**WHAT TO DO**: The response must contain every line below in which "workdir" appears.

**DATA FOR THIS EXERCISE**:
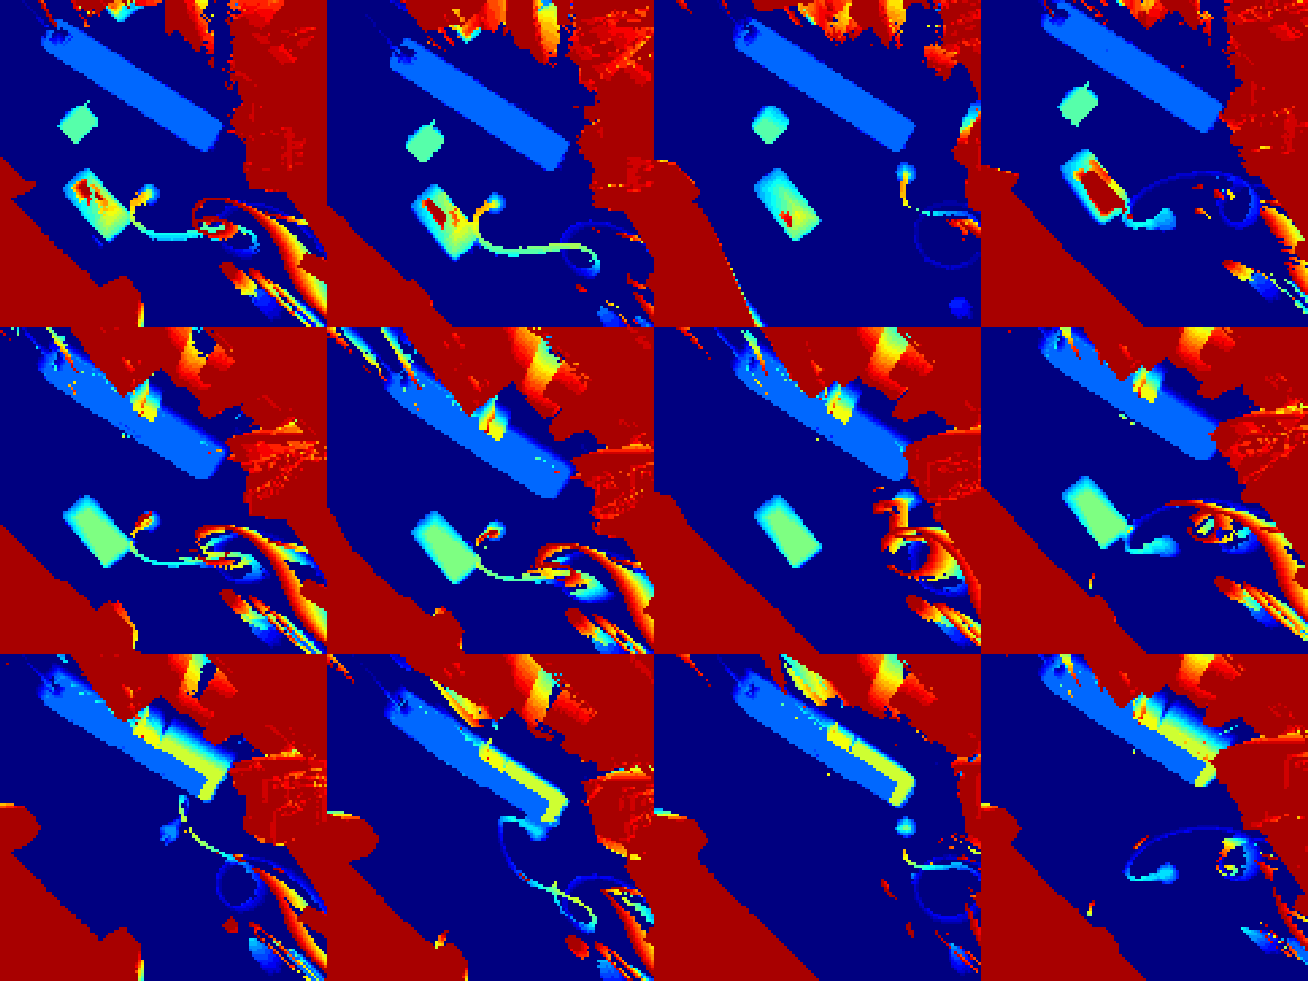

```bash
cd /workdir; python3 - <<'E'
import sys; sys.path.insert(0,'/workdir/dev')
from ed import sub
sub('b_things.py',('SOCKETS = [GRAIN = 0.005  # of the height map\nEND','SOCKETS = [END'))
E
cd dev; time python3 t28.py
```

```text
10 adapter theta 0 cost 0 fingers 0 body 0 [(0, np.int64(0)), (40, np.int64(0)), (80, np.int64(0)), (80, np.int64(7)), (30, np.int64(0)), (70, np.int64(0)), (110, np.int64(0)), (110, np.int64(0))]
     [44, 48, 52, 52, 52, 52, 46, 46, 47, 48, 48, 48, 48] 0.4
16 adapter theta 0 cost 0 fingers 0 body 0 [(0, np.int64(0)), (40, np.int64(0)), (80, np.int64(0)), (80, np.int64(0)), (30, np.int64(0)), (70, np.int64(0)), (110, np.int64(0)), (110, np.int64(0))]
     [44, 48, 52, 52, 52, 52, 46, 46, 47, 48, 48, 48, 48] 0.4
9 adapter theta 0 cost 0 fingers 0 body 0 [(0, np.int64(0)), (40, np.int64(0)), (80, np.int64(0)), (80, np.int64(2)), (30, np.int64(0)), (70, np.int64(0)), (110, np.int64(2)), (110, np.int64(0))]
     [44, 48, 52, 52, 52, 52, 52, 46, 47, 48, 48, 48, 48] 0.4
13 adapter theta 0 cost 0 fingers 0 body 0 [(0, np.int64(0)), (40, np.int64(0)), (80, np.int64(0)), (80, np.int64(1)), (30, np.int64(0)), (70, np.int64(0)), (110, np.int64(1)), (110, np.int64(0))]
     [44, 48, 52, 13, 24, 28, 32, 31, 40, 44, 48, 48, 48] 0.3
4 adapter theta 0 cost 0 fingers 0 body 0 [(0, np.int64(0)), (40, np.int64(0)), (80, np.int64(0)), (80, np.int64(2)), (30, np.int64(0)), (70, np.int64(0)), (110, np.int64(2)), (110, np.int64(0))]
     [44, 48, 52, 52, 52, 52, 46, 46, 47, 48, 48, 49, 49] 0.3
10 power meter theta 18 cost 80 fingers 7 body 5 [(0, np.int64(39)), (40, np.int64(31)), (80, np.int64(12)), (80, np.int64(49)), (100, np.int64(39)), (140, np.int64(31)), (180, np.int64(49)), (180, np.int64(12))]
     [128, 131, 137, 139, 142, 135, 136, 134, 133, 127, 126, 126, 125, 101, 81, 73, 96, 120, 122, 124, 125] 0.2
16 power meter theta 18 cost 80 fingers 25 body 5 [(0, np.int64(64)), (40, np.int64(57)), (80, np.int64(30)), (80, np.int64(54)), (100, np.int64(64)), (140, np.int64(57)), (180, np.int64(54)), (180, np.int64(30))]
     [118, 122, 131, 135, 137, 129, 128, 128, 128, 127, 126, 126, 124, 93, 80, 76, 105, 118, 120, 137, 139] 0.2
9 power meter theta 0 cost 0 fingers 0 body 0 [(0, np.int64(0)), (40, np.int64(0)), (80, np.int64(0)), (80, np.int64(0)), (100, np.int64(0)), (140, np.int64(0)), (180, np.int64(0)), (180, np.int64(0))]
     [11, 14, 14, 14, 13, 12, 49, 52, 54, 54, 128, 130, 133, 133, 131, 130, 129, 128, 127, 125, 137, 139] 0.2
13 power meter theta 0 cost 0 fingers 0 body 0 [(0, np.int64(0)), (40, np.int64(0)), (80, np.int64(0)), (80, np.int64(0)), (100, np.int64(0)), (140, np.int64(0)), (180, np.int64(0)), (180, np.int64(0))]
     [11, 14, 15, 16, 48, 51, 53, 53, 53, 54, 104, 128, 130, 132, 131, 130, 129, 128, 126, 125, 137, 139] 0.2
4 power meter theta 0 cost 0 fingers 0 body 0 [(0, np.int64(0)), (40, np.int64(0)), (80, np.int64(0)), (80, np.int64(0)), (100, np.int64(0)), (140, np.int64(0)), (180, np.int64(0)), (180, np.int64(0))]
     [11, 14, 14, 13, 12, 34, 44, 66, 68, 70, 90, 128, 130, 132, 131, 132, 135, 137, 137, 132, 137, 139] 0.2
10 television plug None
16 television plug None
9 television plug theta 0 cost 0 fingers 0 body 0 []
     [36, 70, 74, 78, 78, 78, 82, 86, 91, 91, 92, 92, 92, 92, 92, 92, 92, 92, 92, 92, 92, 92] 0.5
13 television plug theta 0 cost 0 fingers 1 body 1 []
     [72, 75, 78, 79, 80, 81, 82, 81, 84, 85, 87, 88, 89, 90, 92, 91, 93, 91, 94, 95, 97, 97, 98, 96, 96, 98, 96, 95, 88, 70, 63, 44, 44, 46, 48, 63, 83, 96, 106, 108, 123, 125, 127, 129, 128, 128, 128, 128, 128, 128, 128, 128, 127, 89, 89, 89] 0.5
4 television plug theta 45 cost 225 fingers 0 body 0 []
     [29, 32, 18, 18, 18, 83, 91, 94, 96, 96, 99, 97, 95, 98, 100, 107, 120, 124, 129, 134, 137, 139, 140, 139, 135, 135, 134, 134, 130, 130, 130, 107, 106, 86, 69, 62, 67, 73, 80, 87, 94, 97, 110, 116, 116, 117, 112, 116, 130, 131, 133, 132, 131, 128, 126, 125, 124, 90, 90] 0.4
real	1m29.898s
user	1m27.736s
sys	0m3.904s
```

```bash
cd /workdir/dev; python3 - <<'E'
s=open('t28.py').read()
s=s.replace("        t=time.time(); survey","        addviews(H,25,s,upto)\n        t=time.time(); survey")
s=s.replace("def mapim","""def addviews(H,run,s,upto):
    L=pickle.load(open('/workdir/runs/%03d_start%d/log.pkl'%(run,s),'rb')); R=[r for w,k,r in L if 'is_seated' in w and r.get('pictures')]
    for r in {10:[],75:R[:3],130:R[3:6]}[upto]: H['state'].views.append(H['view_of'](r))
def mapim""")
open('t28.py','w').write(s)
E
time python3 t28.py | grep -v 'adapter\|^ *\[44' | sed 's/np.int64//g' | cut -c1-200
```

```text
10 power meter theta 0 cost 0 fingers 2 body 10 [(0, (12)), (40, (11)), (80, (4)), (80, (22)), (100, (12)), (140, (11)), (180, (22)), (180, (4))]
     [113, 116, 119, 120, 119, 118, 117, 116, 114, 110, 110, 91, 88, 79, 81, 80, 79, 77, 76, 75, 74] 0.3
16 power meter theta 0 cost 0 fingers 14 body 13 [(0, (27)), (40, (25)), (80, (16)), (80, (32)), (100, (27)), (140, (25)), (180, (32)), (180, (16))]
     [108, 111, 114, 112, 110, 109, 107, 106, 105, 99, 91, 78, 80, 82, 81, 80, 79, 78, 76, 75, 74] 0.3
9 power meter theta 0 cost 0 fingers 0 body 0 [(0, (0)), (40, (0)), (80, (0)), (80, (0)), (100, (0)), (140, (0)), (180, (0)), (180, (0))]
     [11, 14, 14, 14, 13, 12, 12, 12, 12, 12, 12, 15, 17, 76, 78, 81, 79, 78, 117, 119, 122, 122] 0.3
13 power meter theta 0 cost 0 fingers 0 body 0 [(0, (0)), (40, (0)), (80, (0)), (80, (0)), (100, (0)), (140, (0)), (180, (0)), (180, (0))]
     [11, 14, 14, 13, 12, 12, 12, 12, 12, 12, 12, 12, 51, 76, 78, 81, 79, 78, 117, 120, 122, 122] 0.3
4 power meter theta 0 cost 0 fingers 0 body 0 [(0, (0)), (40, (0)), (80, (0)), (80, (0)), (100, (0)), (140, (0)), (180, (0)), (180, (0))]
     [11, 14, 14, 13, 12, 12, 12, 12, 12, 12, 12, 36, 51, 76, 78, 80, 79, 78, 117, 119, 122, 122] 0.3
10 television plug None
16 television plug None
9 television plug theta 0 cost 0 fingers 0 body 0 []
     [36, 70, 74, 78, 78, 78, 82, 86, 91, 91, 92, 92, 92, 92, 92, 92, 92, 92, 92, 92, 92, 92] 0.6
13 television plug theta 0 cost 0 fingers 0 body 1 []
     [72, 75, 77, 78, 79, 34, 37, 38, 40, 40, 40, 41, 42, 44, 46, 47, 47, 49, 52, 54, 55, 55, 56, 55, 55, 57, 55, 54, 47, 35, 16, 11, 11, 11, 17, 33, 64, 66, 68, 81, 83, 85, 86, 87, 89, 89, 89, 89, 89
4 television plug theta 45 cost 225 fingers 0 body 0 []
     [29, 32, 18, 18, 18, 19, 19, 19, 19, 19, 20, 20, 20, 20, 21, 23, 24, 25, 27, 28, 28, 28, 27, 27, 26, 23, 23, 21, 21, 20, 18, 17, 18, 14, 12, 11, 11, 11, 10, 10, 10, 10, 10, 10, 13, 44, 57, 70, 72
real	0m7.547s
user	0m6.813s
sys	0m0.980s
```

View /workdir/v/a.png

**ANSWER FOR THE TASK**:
cd /workdir; python3 - <<'E'
import sys; sys.path.insert(0,'/workdir/dev')
cd /workdir/dev; python3 - <<'E'
    L=pickle.load(open('/workdir/runs/%03d_start%d/log.pkl'%(run,s),'rb')); R=[r for w,k,r in L if 'is_seated' in w and r.get('pictures')]
View /workdir/v/a.png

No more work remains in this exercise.